Во-первых, одна из трех лодок, на которых подошли похитители, до ладьи княгини не добралась — больно уж ловко стреляли городненские лучники с берега: то ли перебили всех в лодке, то ли заставили залечь, прячась за бортами. Во-вторых, уже в самой ладье, кроме ожидаемых трудностей — добивания выживших охранников — обнаружилось еще одна, которую никто не предусмотрел. Бабы и детишки напихались в кормовую избу так, что выковырять из этой орущей, визжащей и брыкающейся кучи княгиню Агафью оказалось намного труднее, чем добить охранников. Дело дополнительно осложнилось еще и тем, что единственный человек, который знал Агафью в лицо, остался в той лодке, которая до ладьи не добралась. По одежде тоже определить было трудно — все бабы по случаю жары оделись примерно одинаково.
И все это торопливо, на нервах, под стрелами с берега, сверкание молний, раскаты грома и проливной дождь. Стоит ли удивляться, что выявив наконец-то княгиню, похитители обнаружили, что лодка у них осталась только одна — вторую в суматохе упустили. То ли привязали плохо, то ли и вовсе не привязывали — понадеялись друг на друга.
В одной лодке всем было не поместиться, пришлось уходить на ладье, и вот тут-то полоцкий десятник и сообразил, что с берега ничего не видно, и можно уйти не туда, где их ждали, а в противоположную сторону. Еще какое-то время потратили на битье морд четверым ляхам, которые участвовали в операции и захотели воспрепятствовать изменению оговоренного маршрута, но с этим управились быстро — уж очень настроение оказалось подходящим. Разобравшись с ляхами, дружно налегли на весла и… десятник заблудился! Ну, никак не мог найти место, где их должна была ожидать ладья с полоцкой полусотней под командой боярина Васюты.

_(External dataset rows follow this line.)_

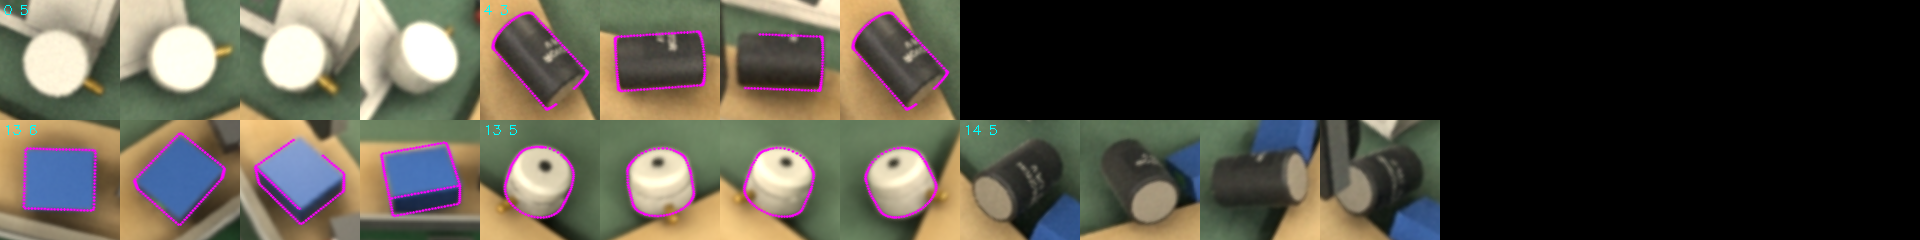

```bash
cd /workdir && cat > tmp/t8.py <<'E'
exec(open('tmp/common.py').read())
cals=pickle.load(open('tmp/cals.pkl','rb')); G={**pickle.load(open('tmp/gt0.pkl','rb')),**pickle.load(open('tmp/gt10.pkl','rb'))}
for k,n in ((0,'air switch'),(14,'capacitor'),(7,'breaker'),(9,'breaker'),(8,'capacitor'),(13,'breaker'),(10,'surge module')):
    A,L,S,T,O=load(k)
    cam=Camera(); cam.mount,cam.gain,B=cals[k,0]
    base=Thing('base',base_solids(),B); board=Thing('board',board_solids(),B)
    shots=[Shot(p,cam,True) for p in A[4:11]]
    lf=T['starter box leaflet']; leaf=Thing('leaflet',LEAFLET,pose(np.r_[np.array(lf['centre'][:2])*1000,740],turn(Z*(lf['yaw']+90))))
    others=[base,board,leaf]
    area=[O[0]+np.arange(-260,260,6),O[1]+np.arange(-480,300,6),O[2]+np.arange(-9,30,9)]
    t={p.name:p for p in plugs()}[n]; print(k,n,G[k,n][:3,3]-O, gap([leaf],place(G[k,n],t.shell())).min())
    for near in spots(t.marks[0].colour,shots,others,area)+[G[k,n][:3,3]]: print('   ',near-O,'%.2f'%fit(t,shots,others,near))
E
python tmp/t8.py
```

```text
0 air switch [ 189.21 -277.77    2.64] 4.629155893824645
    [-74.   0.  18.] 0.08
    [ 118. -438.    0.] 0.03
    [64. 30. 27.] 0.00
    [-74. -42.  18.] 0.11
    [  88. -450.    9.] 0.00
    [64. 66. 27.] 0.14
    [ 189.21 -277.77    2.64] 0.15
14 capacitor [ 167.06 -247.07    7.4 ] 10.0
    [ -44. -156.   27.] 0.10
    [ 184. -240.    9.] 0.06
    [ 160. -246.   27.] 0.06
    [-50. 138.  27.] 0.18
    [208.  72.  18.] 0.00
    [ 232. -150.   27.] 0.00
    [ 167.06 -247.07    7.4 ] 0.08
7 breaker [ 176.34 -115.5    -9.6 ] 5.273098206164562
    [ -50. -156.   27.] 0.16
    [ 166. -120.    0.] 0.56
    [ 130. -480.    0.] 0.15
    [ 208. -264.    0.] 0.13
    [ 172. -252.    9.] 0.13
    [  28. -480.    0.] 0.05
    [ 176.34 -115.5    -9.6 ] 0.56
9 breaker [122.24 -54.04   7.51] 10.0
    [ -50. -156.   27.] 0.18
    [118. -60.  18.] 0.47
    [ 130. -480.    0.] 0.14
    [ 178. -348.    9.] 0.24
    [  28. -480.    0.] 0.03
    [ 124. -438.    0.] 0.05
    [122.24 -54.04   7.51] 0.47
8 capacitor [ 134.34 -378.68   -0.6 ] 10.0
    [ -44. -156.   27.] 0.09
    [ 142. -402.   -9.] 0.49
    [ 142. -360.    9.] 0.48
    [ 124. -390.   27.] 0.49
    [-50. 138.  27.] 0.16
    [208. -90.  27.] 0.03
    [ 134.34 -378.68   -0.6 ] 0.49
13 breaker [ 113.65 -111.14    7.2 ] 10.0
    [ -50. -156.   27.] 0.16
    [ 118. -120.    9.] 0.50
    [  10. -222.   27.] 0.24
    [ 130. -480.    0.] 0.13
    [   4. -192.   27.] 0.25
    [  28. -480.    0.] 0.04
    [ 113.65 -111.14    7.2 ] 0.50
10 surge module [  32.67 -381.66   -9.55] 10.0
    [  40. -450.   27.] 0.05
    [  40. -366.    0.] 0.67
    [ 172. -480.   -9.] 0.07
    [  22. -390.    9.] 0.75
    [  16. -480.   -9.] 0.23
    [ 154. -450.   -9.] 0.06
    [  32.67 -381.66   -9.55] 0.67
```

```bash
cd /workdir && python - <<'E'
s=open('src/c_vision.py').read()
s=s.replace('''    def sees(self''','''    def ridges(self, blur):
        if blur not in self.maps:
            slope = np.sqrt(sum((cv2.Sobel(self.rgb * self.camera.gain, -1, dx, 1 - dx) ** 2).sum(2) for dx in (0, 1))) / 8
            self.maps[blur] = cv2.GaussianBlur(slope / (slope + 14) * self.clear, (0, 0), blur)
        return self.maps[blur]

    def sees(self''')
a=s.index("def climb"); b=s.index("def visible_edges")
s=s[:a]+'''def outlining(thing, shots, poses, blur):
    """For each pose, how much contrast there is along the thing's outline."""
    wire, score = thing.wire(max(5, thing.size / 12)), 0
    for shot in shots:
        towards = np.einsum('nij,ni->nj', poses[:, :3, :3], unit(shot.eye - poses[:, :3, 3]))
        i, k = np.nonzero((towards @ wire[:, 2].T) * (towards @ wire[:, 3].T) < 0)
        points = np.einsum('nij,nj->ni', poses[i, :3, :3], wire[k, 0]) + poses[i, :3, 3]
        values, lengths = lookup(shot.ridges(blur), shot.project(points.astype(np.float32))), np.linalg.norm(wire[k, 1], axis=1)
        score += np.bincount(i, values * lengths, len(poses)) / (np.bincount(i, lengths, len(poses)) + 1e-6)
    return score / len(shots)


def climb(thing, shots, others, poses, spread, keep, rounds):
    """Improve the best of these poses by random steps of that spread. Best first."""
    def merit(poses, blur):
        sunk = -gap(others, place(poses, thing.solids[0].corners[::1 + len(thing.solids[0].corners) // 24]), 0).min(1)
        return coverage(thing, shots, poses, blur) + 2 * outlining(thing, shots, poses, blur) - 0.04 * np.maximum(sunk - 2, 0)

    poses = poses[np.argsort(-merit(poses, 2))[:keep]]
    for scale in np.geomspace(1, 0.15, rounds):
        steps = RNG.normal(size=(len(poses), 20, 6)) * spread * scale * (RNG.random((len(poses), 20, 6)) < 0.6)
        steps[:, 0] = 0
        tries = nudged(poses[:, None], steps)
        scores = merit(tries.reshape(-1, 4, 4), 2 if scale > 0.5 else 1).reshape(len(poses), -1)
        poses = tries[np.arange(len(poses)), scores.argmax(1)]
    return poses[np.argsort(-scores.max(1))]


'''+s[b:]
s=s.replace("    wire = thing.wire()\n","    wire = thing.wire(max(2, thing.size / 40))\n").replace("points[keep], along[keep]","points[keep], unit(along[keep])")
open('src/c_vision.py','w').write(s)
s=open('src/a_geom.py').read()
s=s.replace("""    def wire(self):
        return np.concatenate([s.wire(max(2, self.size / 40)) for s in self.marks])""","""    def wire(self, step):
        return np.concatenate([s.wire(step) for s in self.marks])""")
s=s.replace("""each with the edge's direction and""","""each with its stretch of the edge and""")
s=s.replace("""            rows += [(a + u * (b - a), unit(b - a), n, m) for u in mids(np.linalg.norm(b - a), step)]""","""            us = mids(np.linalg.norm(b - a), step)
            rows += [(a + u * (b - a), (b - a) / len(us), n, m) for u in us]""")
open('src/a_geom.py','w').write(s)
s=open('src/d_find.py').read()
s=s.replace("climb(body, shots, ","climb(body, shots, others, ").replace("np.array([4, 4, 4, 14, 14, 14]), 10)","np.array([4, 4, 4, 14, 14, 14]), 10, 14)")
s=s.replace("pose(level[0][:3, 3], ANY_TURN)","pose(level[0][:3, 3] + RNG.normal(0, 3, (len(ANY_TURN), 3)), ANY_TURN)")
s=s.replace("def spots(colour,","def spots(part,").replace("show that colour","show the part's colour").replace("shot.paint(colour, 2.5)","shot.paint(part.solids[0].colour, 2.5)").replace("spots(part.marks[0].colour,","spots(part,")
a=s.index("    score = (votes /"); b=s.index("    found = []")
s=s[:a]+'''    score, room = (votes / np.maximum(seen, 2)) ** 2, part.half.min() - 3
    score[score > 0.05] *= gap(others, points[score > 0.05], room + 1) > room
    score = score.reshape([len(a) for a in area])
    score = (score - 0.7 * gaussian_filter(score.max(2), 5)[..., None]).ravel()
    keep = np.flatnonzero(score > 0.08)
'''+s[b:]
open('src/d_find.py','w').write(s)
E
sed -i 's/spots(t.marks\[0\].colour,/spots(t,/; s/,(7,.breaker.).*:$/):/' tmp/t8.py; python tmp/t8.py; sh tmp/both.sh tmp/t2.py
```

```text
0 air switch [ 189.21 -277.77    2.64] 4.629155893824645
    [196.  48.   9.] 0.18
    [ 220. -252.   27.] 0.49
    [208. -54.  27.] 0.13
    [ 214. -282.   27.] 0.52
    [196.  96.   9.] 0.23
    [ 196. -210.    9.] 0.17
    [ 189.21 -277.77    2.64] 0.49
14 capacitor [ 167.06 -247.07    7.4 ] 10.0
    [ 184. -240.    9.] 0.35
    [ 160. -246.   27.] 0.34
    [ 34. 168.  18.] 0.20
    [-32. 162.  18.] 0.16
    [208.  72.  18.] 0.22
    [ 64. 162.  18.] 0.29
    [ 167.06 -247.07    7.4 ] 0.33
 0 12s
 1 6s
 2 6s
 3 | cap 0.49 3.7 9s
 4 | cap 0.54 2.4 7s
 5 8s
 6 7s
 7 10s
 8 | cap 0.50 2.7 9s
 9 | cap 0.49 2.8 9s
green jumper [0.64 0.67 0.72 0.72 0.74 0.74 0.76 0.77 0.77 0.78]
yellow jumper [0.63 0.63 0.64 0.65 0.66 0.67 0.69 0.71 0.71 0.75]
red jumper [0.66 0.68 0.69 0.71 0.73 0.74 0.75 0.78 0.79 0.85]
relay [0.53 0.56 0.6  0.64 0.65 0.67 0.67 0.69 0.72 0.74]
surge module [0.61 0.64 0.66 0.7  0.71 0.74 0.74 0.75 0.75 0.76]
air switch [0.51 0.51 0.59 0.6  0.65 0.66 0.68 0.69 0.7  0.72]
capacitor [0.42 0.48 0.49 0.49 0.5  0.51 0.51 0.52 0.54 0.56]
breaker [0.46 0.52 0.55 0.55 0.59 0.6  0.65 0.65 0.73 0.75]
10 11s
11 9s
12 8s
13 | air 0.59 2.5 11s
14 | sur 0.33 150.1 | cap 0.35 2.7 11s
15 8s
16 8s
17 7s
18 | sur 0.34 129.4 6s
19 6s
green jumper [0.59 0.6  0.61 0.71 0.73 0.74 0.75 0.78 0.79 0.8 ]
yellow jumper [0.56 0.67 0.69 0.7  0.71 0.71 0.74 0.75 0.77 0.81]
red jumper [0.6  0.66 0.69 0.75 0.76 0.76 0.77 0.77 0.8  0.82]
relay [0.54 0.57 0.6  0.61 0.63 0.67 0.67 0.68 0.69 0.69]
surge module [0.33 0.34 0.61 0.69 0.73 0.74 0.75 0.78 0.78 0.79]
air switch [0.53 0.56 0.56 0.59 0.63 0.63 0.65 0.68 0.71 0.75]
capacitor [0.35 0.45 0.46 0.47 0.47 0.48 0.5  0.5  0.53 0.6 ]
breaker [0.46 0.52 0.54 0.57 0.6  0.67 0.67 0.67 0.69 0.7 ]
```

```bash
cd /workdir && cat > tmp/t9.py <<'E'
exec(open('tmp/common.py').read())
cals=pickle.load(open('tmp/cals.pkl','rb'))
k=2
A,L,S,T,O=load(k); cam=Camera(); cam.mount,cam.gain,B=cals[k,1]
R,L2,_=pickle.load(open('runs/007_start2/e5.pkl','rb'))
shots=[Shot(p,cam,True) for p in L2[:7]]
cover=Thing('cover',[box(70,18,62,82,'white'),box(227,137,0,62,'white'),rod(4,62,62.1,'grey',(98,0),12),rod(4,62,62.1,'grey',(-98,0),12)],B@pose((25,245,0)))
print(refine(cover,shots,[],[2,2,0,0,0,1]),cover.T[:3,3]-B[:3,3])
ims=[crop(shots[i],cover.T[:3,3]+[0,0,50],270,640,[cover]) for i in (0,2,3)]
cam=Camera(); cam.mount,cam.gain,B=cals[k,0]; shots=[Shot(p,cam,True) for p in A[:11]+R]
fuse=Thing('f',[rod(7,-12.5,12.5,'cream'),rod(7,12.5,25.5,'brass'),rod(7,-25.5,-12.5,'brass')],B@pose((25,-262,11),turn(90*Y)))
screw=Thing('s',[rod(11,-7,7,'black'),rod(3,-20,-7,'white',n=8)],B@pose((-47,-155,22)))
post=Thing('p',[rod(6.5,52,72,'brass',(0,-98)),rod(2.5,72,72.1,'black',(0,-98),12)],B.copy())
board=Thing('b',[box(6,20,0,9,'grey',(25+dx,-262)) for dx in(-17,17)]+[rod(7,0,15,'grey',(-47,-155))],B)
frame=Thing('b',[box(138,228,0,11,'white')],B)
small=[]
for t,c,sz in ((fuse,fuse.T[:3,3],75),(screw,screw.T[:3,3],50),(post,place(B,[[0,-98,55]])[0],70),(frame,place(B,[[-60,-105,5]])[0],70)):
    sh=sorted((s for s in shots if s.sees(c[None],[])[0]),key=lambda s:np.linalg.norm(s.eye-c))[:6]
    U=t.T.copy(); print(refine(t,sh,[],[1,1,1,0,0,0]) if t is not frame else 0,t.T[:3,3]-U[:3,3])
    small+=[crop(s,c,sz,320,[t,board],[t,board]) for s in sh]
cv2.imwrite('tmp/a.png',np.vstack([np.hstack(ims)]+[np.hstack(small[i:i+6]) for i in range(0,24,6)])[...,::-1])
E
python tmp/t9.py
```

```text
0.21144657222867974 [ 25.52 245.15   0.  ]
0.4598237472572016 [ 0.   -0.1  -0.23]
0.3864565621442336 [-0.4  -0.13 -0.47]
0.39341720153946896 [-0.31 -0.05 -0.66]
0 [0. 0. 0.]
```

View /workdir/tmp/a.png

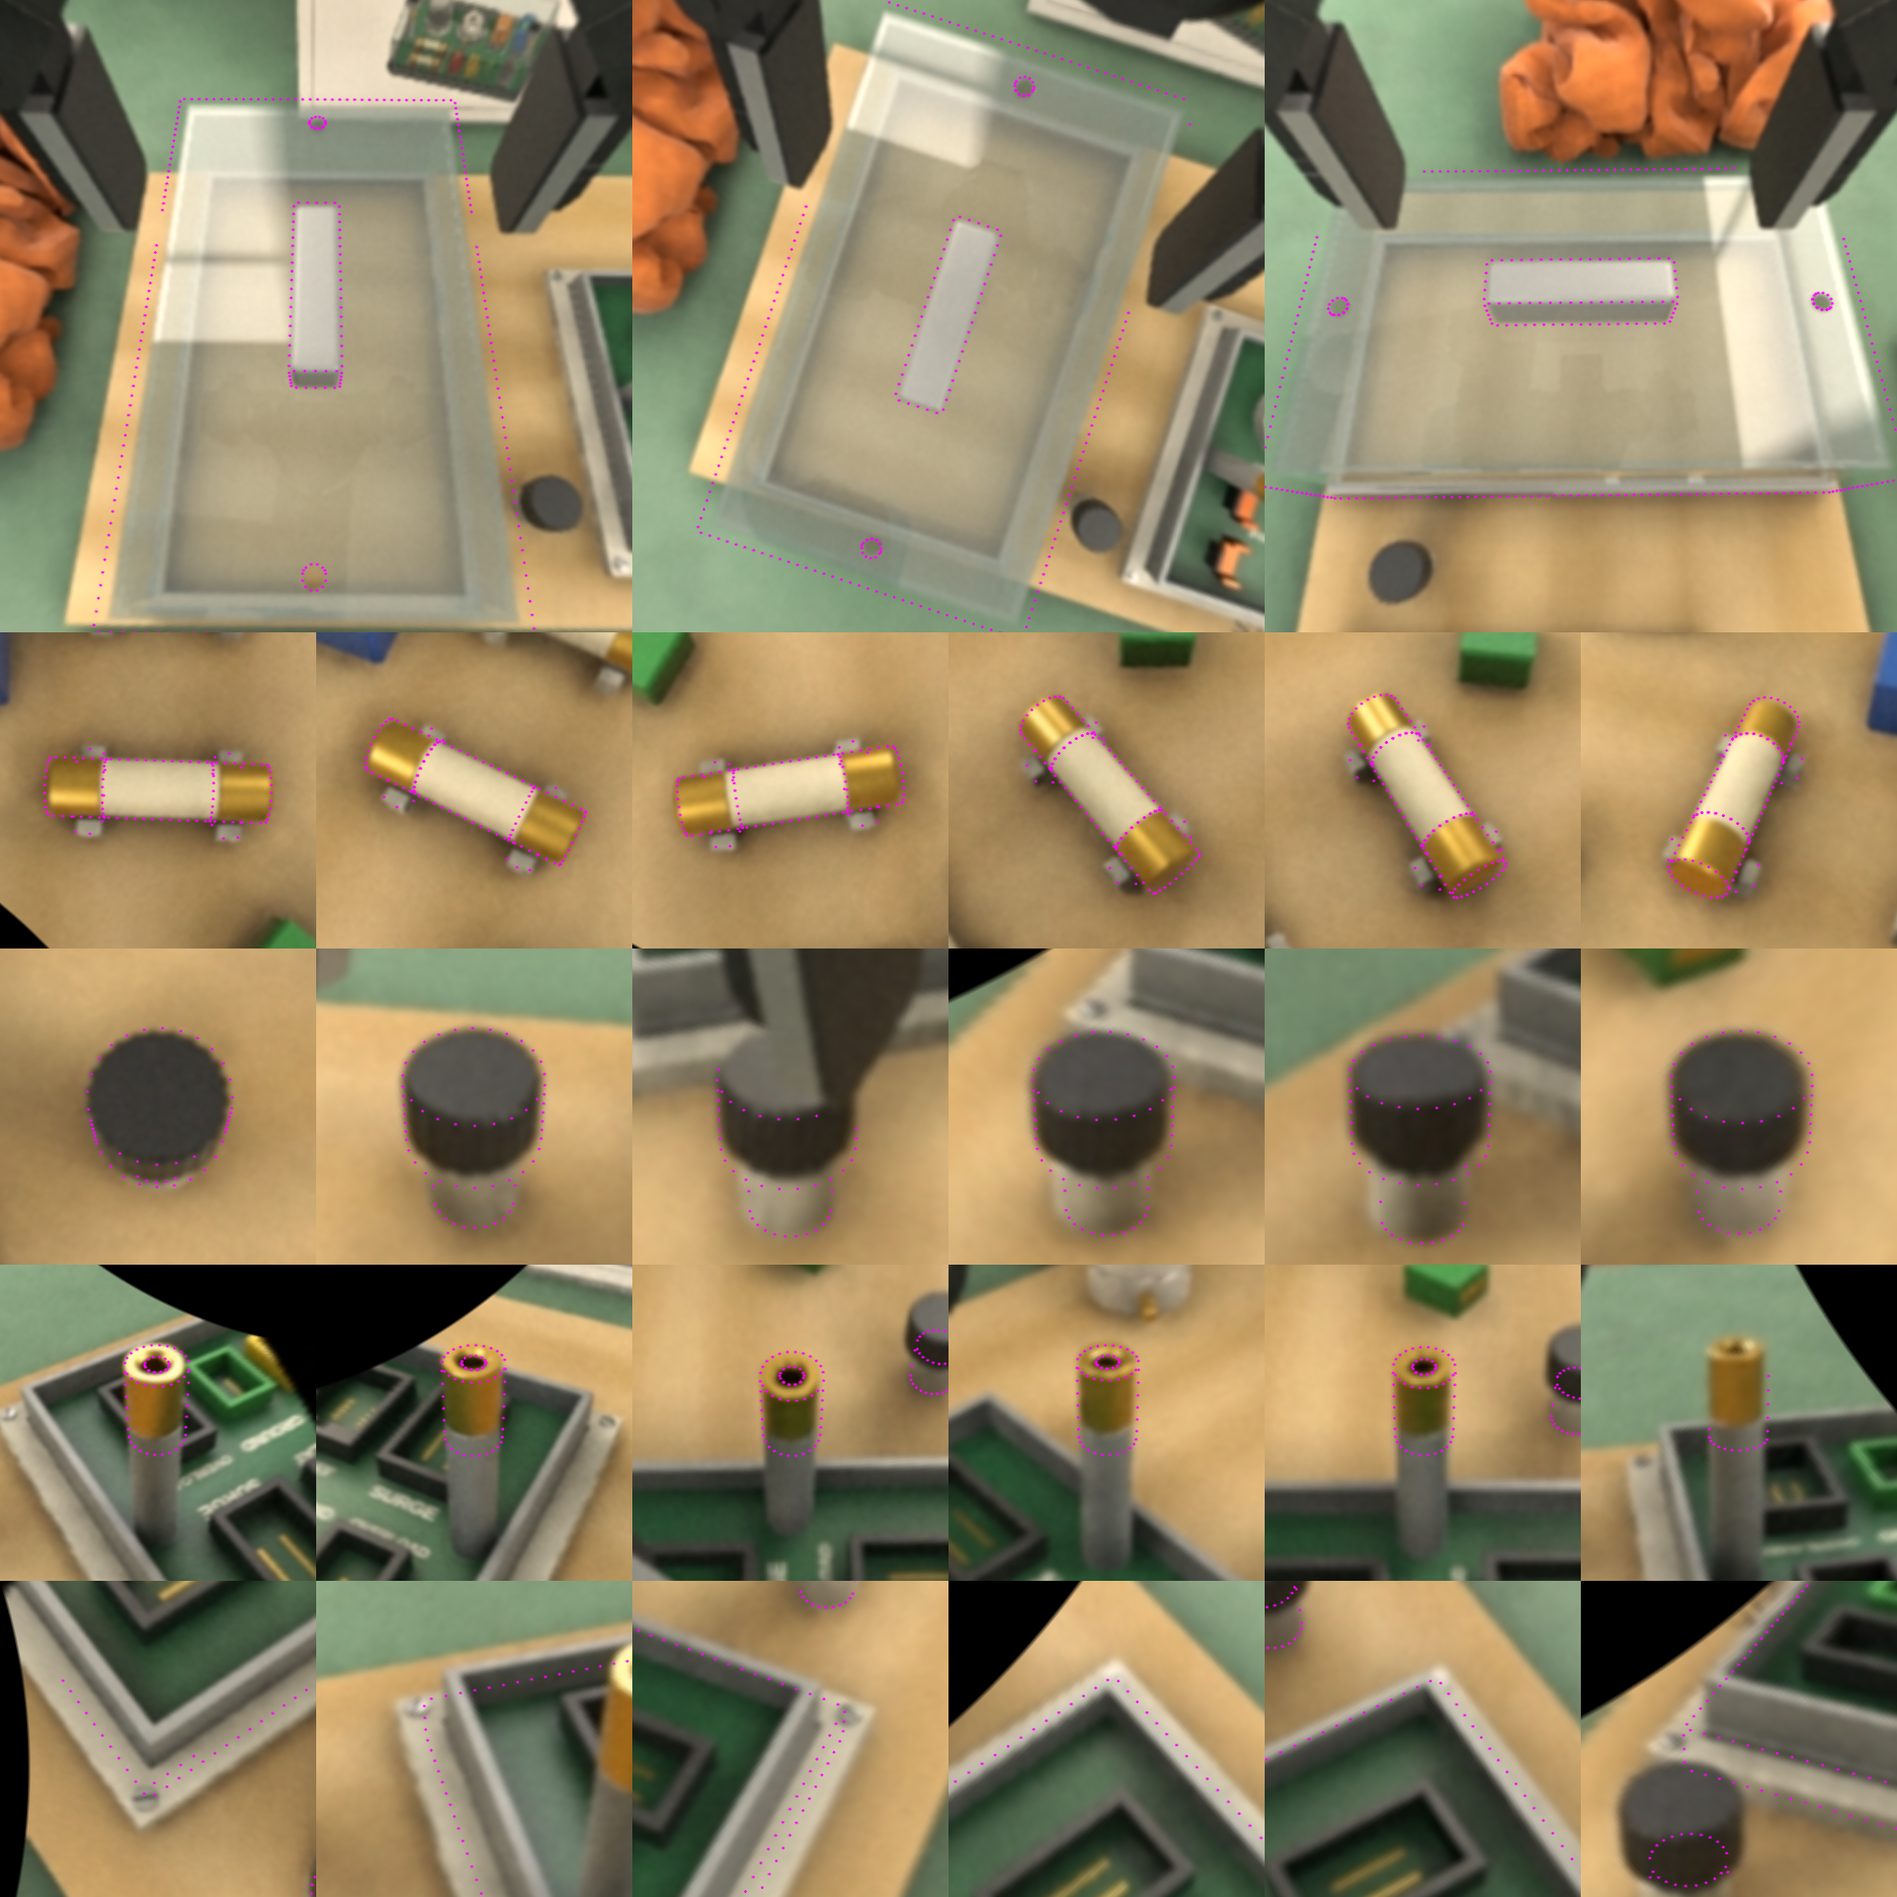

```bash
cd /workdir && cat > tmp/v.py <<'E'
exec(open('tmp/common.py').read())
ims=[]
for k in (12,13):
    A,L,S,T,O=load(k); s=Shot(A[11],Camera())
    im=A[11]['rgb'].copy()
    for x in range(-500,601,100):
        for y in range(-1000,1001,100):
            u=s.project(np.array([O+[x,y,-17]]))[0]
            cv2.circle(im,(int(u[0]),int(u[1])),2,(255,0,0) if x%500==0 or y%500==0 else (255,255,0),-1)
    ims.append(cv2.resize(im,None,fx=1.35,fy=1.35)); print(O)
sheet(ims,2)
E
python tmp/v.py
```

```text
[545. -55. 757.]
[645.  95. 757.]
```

Два дня выгребали вверх по Неману, опасаясь погони, боясь пристать у прибрежного жилья, а потом засомневались: не проскочили ли нужное место, и не стоит ли повернуть назад… Вскоре стало уж и вовсе невмоготу: есть нечего — еды-то с собой не взяли, детишки плачут, бабы воют, княгиня лается, как старшина плотогонов, ляхи всякими карами грозят. Дружинники от таких дел совсем осатанели — ляхов еще пару раз отметелили, бабам тоже синяков понавешали; княгиню, правда, трогать поостереглись; на собственного десятника уже волками смотреть начали.